The show is fast-paced, with a Beat the Clock kind of feel. Feeling like Speed Racer, I zipped through the answer to Tara’s question on where I got my ideas for my books, unknowingly racing towards Life’s Most Embarrassing Moment #1.
In the midst of a game where callers had to create unique verses to Roses Are Red, Tara turned to me, “Rachelle, do you know a word that rhymes with ‘poet’?”
I smiled, saw the word ‘Moët’ in my mind, and blurted, “Mow it!”
Oh. My. God. I’d just mispronounced a word that – when pronounced correctly – doesn’t even rhyme with ‘poet’ in front of 2.5 million listeners. My panicked brain searched for a way to save face – like, maybe I could suddenly develop a Southern accent and claim my mispronounciation was due to my accent.
Tara, gracious as well as a radio personality extraordinaire, zoomed in with the save, letting me cop the writer’s block excuse.

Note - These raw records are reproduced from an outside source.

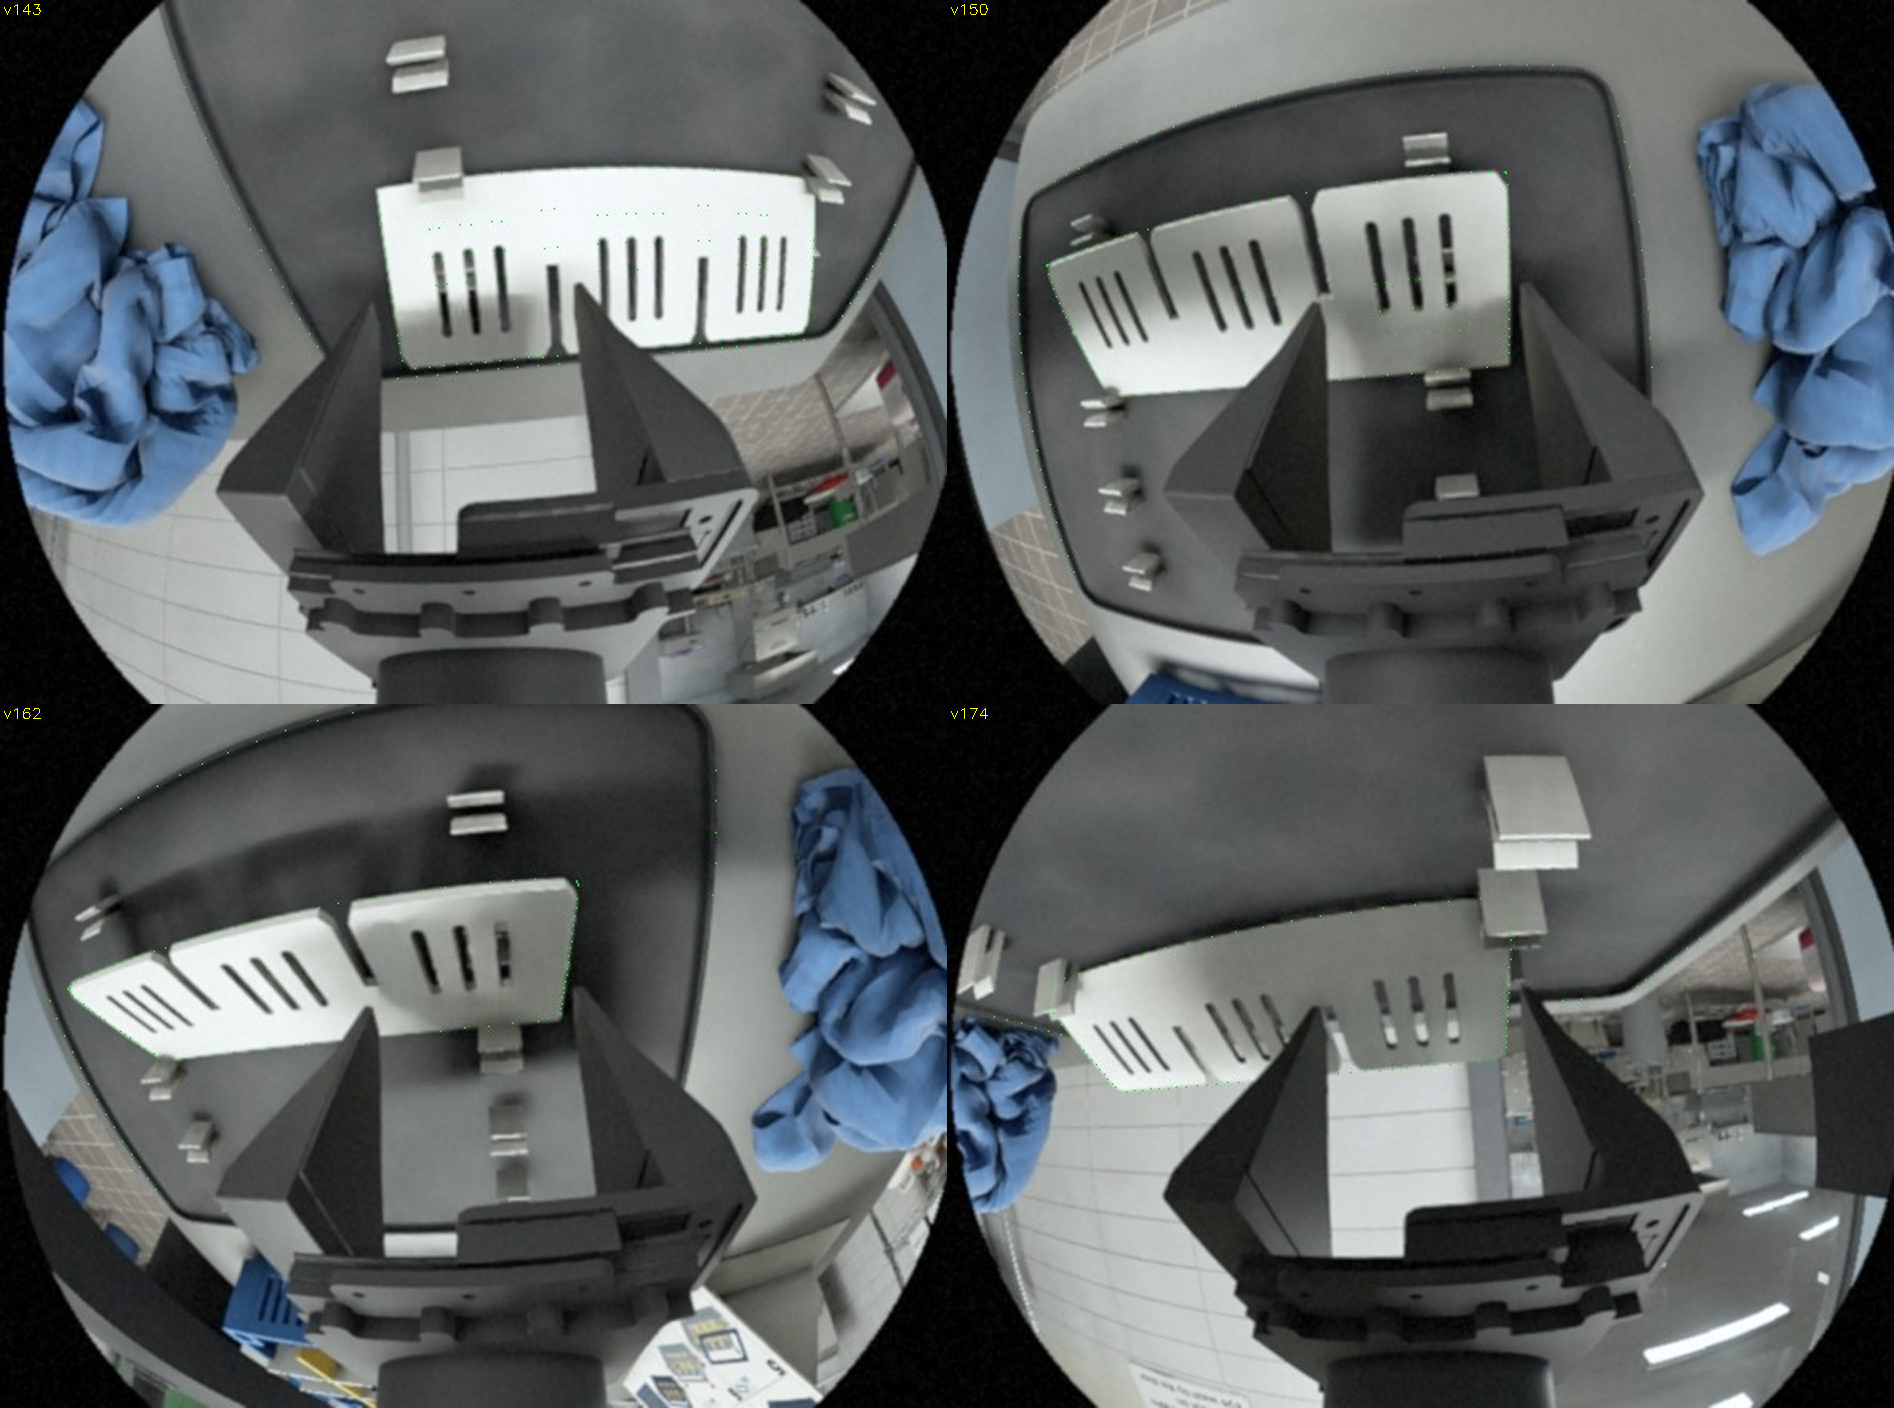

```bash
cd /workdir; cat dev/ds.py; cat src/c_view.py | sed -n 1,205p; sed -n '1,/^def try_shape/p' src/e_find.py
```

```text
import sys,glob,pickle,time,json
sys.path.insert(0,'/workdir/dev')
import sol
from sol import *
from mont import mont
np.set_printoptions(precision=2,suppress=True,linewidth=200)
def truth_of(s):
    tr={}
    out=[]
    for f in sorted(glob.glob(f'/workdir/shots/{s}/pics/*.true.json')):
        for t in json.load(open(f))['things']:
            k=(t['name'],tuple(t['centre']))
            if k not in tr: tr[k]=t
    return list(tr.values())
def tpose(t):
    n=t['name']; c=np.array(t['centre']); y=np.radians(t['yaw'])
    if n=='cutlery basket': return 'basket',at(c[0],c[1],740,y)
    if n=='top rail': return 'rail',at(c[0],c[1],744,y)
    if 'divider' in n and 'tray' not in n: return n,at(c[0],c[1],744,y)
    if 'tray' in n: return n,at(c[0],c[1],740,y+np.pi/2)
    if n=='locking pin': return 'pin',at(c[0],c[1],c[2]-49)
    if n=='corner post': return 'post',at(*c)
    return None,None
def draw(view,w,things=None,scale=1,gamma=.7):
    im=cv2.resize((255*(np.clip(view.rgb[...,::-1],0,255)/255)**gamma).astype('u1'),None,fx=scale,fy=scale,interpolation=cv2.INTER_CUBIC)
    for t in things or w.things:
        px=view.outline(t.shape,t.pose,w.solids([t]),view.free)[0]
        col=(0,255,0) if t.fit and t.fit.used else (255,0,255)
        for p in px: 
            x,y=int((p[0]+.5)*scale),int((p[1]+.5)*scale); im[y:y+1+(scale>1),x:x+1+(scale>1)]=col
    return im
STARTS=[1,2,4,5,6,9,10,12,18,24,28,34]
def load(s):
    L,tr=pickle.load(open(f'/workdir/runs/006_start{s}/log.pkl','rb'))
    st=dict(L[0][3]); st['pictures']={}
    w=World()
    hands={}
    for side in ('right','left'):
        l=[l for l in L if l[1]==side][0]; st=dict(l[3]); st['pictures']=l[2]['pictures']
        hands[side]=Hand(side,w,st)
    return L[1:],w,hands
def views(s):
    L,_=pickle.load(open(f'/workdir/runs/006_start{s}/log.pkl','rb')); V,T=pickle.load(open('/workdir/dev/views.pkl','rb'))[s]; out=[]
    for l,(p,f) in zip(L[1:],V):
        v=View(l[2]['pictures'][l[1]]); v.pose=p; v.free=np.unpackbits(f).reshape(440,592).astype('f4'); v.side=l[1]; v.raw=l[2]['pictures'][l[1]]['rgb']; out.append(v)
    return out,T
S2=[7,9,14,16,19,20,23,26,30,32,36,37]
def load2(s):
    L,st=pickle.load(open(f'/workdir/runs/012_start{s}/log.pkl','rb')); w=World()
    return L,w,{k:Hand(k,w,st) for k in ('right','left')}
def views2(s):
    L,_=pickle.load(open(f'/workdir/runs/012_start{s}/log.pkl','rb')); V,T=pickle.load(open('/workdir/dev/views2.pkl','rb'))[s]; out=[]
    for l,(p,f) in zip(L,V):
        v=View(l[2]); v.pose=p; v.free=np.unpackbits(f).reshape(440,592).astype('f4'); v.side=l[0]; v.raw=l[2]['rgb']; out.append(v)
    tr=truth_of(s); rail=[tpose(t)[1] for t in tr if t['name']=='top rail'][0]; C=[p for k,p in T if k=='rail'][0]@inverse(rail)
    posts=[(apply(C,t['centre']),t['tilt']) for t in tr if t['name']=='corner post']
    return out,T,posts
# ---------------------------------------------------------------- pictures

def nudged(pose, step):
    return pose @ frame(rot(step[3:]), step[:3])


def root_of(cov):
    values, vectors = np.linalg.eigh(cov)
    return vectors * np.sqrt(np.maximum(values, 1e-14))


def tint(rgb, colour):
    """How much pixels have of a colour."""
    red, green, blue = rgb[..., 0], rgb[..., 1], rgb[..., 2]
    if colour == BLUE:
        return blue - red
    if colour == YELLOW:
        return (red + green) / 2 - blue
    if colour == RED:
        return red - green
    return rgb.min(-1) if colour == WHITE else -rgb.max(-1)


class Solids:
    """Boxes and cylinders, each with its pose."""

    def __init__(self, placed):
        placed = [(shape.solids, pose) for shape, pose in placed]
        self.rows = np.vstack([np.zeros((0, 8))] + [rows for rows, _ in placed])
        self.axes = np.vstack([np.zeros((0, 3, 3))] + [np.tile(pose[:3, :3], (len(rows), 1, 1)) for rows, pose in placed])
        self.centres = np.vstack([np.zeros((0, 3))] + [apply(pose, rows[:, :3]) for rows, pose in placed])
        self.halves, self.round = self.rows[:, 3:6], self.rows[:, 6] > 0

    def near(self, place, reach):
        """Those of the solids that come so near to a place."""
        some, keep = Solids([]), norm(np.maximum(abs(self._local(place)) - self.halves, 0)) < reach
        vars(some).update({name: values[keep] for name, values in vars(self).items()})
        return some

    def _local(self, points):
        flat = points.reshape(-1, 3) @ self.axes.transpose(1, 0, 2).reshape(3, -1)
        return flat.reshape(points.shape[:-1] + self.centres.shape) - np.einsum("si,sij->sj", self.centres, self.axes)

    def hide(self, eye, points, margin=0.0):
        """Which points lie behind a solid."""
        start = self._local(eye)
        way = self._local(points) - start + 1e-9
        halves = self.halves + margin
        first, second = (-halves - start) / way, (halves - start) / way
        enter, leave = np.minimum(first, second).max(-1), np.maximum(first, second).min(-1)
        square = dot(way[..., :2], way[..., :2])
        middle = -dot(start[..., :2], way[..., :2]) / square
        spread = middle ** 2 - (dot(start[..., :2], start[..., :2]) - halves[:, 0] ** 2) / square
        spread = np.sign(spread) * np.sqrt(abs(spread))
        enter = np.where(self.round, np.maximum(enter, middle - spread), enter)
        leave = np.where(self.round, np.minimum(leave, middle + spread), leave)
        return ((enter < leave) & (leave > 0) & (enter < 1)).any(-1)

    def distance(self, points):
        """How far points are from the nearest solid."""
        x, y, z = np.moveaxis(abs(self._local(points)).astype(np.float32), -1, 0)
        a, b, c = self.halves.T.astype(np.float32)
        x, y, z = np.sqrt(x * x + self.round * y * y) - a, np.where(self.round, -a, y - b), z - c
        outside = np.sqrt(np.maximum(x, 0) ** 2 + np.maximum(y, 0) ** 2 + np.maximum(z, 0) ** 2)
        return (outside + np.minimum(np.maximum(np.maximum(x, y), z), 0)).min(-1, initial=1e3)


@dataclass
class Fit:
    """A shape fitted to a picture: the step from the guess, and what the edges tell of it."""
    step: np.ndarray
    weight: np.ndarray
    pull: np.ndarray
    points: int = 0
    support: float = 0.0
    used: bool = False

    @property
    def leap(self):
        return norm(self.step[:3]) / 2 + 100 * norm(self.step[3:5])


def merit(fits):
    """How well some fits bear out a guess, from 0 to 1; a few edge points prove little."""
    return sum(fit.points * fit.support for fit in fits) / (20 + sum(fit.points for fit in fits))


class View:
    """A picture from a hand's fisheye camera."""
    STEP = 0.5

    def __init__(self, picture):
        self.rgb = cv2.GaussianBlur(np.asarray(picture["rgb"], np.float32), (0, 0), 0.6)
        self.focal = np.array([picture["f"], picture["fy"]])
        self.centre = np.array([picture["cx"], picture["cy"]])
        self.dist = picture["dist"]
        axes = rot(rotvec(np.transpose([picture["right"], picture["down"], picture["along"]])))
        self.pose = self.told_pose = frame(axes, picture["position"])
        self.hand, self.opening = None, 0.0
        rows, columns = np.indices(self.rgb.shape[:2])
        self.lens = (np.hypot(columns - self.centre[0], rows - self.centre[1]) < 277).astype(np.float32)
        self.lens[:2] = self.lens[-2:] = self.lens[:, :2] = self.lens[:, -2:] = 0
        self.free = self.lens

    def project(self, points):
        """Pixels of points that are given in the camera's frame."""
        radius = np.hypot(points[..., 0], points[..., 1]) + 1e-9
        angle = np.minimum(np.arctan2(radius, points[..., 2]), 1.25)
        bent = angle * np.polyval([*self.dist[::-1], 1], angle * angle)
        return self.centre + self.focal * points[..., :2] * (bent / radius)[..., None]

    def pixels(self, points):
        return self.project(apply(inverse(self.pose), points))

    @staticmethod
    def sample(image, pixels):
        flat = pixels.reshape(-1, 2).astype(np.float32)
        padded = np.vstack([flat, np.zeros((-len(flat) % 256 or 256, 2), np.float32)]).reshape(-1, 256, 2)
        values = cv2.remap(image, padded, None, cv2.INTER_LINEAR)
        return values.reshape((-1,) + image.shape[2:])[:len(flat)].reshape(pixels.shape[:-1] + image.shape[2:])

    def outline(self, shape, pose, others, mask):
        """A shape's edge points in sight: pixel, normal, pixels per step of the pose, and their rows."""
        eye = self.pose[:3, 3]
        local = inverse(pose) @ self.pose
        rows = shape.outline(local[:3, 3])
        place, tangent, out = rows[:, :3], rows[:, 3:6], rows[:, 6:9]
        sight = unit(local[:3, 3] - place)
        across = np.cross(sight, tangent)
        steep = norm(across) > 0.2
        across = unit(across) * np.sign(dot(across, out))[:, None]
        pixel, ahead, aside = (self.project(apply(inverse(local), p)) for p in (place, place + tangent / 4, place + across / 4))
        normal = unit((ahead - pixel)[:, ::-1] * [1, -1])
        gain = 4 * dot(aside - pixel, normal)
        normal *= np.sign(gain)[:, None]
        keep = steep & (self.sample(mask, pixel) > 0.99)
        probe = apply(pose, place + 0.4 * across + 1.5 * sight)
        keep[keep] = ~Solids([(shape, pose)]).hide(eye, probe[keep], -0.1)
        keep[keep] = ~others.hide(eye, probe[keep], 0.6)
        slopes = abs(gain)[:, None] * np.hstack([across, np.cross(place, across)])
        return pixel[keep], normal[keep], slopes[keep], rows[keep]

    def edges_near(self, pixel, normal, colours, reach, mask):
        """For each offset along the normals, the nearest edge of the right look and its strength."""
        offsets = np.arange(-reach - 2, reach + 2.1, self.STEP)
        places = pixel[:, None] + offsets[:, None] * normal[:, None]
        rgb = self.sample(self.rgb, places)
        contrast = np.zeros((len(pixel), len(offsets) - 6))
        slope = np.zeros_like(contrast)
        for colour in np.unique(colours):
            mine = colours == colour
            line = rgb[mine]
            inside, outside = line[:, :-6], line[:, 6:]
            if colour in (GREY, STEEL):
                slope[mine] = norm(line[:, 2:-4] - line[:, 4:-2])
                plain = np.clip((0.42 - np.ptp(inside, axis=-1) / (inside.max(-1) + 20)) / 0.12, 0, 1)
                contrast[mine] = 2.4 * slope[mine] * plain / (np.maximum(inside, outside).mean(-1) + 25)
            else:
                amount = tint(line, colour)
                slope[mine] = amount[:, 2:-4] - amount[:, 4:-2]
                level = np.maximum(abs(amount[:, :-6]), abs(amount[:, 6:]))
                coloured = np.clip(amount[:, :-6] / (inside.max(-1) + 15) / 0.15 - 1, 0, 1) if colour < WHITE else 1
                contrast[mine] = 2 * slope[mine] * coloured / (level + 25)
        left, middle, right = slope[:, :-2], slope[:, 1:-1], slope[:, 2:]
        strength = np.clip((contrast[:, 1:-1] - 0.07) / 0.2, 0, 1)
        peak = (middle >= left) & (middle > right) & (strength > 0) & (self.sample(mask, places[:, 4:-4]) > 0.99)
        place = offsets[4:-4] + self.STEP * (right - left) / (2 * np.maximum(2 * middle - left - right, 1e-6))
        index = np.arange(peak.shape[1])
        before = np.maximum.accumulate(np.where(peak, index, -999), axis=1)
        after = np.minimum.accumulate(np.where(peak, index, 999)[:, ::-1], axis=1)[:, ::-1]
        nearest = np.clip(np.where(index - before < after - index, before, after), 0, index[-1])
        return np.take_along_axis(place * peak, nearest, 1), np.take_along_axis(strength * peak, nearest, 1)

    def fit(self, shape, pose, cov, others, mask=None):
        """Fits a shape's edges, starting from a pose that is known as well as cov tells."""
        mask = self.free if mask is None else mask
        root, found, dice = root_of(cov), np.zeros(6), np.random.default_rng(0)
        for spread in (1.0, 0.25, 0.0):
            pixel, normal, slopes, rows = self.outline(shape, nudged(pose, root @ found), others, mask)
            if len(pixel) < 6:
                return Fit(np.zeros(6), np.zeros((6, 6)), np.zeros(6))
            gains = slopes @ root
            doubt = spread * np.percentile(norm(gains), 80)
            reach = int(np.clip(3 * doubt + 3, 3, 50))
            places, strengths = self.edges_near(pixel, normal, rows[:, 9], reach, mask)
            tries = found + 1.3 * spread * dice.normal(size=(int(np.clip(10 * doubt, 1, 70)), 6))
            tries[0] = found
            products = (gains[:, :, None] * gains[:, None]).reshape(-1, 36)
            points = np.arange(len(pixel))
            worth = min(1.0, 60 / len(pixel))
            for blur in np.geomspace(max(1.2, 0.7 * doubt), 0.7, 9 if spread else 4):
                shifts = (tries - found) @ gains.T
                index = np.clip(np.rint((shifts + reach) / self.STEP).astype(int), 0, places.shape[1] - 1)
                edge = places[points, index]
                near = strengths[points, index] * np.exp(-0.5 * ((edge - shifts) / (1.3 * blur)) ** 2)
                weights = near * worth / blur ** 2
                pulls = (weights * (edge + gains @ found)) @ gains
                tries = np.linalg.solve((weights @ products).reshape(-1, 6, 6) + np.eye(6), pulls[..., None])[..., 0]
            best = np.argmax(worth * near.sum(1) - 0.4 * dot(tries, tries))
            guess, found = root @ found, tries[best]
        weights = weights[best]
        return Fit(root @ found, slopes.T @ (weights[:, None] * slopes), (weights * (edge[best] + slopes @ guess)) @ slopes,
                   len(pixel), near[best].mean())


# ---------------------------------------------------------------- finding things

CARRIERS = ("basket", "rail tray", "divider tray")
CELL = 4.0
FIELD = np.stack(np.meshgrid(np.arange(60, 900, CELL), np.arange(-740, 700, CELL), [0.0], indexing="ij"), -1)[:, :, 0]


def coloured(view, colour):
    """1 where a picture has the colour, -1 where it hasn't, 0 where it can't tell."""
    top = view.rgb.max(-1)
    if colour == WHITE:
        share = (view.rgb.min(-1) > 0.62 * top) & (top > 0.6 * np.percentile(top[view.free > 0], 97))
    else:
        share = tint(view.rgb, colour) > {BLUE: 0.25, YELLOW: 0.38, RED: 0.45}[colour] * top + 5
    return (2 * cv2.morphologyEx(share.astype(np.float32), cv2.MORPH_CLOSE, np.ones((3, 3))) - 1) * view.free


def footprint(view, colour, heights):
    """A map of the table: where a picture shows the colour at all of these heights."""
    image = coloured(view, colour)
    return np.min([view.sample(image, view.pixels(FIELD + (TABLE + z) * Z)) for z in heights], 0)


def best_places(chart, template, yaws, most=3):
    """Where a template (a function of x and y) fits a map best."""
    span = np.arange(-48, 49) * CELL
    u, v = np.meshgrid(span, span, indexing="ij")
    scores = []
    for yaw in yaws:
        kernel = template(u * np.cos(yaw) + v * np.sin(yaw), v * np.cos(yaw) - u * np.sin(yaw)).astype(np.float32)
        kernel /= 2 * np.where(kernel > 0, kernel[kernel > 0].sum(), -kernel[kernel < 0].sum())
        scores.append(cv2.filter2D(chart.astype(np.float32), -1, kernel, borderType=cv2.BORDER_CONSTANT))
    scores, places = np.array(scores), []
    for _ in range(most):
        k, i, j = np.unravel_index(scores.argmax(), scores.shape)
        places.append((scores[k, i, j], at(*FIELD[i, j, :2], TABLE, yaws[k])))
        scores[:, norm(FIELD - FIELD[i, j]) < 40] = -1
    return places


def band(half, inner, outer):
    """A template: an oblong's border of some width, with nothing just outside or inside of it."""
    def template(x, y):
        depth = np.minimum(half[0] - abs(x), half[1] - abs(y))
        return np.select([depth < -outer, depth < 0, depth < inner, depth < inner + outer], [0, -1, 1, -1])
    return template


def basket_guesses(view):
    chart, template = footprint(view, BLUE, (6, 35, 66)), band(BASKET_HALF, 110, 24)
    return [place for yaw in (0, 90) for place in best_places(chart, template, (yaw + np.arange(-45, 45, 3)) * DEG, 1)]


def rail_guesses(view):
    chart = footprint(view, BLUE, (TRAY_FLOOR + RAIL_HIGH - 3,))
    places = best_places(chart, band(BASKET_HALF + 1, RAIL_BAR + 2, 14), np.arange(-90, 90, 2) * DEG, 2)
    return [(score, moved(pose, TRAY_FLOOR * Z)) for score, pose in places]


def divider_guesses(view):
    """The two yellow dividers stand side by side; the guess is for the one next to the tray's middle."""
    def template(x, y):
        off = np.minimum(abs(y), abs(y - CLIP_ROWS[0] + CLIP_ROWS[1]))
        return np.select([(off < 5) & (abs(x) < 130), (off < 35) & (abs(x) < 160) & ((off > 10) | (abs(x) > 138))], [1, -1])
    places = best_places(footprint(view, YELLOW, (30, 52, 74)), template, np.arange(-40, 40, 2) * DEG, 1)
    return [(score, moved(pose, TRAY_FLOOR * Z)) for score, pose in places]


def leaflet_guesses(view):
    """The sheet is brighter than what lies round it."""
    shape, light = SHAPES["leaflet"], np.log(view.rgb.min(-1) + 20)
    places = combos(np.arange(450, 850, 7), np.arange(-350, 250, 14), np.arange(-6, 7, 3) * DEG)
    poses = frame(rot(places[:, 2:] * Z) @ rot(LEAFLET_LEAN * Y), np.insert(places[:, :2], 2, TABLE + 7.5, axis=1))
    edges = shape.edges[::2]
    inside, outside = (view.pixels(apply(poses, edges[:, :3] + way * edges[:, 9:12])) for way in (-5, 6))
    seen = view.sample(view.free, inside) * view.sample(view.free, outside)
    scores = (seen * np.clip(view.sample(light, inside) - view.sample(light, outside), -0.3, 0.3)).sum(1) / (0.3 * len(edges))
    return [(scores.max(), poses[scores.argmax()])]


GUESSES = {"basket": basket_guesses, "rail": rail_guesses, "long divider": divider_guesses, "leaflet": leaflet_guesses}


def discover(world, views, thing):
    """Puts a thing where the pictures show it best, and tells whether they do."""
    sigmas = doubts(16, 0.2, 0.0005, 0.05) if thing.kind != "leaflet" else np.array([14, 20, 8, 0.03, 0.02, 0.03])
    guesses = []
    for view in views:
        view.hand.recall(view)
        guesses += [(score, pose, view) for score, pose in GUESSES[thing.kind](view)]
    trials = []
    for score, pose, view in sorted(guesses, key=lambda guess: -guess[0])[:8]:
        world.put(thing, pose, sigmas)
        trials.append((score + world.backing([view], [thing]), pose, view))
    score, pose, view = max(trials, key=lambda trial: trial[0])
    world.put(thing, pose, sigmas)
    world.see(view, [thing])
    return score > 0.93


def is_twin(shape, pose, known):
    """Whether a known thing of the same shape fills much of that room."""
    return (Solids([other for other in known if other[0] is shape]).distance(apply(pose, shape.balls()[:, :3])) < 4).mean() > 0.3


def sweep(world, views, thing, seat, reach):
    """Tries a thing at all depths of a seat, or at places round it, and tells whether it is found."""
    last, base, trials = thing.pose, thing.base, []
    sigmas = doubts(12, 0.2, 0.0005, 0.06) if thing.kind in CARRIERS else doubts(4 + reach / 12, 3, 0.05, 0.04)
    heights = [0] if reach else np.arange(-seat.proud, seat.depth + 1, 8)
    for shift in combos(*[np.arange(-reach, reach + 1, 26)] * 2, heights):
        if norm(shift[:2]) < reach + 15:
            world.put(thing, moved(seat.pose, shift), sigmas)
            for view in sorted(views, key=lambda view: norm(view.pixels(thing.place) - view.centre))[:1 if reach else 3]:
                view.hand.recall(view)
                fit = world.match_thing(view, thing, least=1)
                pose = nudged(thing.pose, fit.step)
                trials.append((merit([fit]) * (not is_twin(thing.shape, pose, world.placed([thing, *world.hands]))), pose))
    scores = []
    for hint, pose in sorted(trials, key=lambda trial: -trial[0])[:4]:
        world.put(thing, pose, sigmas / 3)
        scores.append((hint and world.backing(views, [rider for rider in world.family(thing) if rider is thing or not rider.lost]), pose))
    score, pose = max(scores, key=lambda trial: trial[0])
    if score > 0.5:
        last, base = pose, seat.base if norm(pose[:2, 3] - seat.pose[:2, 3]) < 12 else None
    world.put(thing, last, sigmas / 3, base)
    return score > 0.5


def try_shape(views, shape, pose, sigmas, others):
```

Onward to Life’s Most Embarrassing Moment #2.
Determined to redeem myself after the ‘Moët’ debacle, I saw my opportunity. A caller had to rhyme with ‘yellow’ but couldn’t.
“I know!” I said, excitedly. “Roses are red, violets are yellow, when I look at you my legs turn to jello.”
If I had been Tara, I would have rolled my eyes by now. Instead, she gave me a prize that made me laugh. “Congratulations, Rachelle. You’ve won a date with yourself.”
Despite these blunders, I did, indeed have fun. I was able to somewhat coherently state my thoughts on the appeal – or lack thereof – of caller’s statements. And on one of the games where I had to make my ‘date’ guess the word I was thinking of without saying it in order to test his listening skills, I took him to the final round. And watching Tara juggle technology, sound effect prompts, signals from the producer, deliver face-saving comments for me, handle callers, and deliver witty comebacks, all the while being polished, unruffled, and entertaining was a sight to see.
So, many thanks to Victor, Tara, April, and Playboy Radio, for the awesome experience. And special thanks to Kevin and Tee, for giving me a crash tour of the Playboy television studio on the day before a holiday weekend.